The Alani applied arts of the fourth and fifth centuries are represented chiefly by gold and silver jewelry with semiprecious, primarily red, stones or glass (the so-called polychromatic style); pendants and other ornaments decorated with birds’ heads appear later. During the seventh through ninth centuries cast anthropomorphic images, figurines of horsemen, stamped bronze plaques with plant and geometric designs, and decorated clothing and horse gear were popularized. From the Zmeiskii tomb in Northern Ossetia such objects as decorated gilded plaques, amulets, toilet articles, clothing, scabbards, a unique gilded horse bit in the form of a feminine half-figure, fragments of a leather horsecloth with embroidered peacocks, and braiding bear witness to the highest flowering of Alani arts in the tenth through 12th centuries. At this time, the Alani developed a written language and created the heroic Narty Epic.

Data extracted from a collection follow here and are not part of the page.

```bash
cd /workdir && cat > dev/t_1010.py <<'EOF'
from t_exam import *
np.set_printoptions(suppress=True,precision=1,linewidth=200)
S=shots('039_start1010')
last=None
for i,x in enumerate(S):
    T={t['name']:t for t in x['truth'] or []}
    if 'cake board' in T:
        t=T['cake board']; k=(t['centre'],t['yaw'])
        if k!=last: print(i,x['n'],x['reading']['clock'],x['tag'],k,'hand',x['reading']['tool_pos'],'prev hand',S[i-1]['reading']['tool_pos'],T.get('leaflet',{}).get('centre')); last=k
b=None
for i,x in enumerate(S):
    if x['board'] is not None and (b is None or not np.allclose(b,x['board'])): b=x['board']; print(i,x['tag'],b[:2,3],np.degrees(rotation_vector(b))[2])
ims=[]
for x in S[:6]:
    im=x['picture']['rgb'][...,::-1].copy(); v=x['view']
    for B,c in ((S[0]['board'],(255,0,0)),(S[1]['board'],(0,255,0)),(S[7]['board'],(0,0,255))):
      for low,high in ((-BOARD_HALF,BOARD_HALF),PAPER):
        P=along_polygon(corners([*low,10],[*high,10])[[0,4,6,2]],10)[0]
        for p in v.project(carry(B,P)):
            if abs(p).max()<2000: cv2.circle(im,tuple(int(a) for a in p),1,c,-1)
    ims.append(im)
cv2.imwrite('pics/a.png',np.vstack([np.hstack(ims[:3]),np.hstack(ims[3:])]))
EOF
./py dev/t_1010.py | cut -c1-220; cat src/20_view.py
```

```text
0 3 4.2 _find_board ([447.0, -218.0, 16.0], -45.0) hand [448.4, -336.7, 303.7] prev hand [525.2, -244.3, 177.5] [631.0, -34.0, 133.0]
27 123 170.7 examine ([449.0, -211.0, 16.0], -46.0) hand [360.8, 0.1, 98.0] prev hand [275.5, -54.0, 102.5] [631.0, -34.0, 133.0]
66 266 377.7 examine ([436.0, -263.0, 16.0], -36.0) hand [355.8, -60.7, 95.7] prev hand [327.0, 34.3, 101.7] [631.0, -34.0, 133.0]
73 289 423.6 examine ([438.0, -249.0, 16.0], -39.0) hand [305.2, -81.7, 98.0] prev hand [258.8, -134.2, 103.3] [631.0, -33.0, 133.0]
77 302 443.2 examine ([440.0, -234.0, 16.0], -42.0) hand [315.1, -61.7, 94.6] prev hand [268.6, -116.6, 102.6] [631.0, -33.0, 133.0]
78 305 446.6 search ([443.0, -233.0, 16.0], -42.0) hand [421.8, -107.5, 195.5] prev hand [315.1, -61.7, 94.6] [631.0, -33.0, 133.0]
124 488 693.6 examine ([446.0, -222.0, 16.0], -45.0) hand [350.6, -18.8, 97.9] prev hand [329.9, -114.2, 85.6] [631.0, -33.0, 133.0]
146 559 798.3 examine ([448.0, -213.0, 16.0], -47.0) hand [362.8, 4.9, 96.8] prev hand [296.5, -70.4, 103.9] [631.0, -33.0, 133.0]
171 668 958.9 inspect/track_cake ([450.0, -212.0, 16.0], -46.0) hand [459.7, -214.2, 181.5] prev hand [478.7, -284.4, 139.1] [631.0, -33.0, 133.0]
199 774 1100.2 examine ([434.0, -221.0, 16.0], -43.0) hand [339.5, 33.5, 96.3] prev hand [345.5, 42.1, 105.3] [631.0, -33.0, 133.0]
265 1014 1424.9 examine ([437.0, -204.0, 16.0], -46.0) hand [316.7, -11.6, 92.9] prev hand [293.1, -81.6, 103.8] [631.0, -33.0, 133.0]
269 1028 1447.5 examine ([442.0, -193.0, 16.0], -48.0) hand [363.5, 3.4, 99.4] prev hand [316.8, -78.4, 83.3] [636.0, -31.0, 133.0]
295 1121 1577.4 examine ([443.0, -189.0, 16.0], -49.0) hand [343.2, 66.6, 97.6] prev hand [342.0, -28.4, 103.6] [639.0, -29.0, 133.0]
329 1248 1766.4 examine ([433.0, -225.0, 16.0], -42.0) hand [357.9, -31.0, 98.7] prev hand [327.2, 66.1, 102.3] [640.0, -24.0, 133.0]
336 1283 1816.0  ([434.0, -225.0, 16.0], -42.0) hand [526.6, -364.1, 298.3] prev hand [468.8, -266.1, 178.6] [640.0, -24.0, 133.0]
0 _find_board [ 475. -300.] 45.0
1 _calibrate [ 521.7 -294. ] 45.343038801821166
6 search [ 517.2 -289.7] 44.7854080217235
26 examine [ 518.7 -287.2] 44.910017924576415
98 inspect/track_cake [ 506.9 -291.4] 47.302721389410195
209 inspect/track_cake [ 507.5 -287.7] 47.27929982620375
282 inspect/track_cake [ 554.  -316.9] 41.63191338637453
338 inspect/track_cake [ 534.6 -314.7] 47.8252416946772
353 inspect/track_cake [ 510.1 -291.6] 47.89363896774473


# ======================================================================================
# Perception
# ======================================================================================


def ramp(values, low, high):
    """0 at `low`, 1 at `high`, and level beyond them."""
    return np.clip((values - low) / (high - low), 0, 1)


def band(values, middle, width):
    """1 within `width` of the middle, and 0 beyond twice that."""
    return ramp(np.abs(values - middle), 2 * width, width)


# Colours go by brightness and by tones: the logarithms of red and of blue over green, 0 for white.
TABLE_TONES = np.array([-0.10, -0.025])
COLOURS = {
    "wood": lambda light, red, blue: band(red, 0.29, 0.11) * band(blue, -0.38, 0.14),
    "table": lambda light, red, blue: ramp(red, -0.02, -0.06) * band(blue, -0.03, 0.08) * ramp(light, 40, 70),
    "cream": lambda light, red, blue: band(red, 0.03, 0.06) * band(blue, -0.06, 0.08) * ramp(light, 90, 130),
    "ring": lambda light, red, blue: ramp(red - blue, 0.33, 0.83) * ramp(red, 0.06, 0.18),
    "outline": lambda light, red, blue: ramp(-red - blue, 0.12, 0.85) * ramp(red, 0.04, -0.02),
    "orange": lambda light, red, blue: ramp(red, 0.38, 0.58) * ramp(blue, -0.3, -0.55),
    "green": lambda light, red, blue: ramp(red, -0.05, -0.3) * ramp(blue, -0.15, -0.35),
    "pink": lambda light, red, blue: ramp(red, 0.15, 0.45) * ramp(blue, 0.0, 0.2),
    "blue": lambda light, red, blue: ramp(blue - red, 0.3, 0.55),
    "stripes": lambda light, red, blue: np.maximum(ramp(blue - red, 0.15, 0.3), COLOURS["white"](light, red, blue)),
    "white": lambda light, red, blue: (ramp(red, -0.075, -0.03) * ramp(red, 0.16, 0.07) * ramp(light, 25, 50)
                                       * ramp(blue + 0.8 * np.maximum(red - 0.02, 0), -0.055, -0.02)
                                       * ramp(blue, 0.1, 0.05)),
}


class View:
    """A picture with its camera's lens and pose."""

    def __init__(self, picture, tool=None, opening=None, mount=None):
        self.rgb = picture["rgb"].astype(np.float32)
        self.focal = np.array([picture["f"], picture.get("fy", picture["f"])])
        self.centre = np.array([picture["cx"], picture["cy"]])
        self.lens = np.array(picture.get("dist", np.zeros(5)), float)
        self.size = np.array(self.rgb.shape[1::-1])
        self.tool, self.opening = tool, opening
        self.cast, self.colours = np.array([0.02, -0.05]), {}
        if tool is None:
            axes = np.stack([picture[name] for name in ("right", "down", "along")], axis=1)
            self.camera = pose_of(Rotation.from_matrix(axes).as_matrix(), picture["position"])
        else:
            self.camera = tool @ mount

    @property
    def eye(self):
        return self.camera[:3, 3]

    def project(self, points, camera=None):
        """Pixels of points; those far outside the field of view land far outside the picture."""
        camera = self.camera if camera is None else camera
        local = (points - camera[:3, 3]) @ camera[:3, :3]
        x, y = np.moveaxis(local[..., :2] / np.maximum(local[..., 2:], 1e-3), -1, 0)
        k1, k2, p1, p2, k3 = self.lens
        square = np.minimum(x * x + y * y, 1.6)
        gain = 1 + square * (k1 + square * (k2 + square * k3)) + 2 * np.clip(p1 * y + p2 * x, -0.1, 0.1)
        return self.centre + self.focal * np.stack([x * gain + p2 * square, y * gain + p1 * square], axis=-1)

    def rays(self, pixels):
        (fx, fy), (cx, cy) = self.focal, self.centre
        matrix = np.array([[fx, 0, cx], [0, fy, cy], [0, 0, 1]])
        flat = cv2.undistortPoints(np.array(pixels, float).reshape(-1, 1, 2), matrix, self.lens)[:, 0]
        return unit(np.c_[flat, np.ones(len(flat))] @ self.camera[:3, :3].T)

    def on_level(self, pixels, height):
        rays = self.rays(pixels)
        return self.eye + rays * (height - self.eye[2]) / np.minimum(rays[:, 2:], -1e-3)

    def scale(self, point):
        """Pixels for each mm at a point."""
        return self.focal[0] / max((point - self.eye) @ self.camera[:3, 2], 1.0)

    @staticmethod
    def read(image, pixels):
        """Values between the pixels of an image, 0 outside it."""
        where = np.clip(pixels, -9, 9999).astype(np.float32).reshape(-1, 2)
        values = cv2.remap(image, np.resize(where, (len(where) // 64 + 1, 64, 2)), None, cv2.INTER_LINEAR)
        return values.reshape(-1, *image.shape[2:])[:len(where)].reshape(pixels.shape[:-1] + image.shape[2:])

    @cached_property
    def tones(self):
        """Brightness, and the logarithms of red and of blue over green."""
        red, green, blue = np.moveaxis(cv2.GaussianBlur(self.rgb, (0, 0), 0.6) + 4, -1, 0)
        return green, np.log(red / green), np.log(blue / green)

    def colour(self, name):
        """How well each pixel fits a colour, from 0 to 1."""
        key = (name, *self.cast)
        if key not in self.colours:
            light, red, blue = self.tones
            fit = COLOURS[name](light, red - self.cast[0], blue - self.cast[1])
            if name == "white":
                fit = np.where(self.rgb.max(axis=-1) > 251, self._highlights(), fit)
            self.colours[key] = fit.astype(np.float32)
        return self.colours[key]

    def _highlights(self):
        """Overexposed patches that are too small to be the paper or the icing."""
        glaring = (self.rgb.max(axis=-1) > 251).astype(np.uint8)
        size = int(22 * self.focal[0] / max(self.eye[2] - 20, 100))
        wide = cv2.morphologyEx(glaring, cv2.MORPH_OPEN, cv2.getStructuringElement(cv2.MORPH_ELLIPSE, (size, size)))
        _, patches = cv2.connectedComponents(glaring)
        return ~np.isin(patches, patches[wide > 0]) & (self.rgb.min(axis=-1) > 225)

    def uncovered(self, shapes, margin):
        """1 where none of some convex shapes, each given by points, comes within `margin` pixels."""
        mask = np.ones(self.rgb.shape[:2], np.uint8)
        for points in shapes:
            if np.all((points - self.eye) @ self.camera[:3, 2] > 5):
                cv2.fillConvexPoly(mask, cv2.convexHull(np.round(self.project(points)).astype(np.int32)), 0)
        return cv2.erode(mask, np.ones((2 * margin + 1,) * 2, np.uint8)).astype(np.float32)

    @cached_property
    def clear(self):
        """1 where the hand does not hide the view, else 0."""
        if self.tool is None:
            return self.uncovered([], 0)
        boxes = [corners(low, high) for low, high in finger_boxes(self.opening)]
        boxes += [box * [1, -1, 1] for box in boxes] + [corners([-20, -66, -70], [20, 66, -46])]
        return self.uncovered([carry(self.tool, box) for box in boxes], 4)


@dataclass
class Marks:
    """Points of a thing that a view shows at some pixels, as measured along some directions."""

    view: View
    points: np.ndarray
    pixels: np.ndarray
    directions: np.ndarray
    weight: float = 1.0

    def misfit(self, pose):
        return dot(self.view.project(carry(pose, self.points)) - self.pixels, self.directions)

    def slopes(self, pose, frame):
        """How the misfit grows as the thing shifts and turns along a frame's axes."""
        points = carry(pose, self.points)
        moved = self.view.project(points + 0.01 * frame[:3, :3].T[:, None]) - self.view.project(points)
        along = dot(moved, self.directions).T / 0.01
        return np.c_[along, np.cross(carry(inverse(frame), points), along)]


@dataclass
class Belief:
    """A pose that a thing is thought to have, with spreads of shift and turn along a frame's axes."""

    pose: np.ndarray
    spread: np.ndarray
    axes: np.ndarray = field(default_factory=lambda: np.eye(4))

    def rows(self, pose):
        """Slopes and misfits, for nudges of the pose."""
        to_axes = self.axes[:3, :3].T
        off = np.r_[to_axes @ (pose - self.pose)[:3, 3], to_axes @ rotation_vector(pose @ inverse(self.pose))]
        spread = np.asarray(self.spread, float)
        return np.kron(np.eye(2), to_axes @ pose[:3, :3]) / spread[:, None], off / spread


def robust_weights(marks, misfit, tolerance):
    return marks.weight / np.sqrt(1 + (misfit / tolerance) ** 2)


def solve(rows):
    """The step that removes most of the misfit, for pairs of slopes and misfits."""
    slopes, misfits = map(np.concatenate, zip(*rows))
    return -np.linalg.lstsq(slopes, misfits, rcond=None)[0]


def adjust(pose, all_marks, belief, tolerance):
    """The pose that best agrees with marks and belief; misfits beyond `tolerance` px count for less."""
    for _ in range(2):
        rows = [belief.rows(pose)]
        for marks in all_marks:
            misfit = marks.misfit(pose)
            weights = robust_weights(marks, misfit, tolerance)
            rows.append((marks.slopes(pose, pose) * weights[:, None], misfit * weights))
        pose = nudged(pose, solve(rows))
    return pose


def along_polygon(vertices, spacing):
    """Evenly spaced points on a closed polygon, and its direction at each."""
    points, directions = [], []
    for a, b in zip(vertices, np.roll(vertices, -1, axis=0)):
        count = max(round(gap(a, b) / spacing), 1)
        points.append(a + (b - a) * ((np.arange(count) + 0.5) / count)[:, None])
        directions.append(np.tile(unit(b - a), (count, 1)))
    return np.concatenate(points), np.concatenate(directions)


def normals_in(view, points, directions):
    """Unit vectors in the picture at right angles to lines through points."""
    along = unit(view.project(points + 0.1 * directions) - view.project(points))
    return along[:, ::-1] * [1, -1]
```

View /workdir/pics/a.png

The Alani were dealt a heavy blow by the Mongolian Tatars, who completely overran the plains of Ciscaucasia in 1238–39. The survivors migrated to the hills of Central Caucasus and to Transcaucasia (South Ossetia), where they were assimilated by the local Caucasian population. Islam began to spread among them in the 14th century. The contemporary Iranian-language Ossetians are the direct descendants of the Alani, who also played a definite role in the ethnogeny and culture of other peoples of the Northern Caucasus.

REFERENCES

Vaneev, Z. N. Srednevekovaia Alaniia. Staliniri, 1959.
Kuznetsov, V. A.. Alanskie plemena Severnogo Kavkaza. Moscow, 1962.
Pletneva, S. A. Ot kochevii k gorodam. Moscow, 1967.
Proiskhozhdenie osetinskogo naroda. Material from the scholarly session devoted to the problem of the ethnogenesis of the Ossetians. Ordzhonikidze, 1967.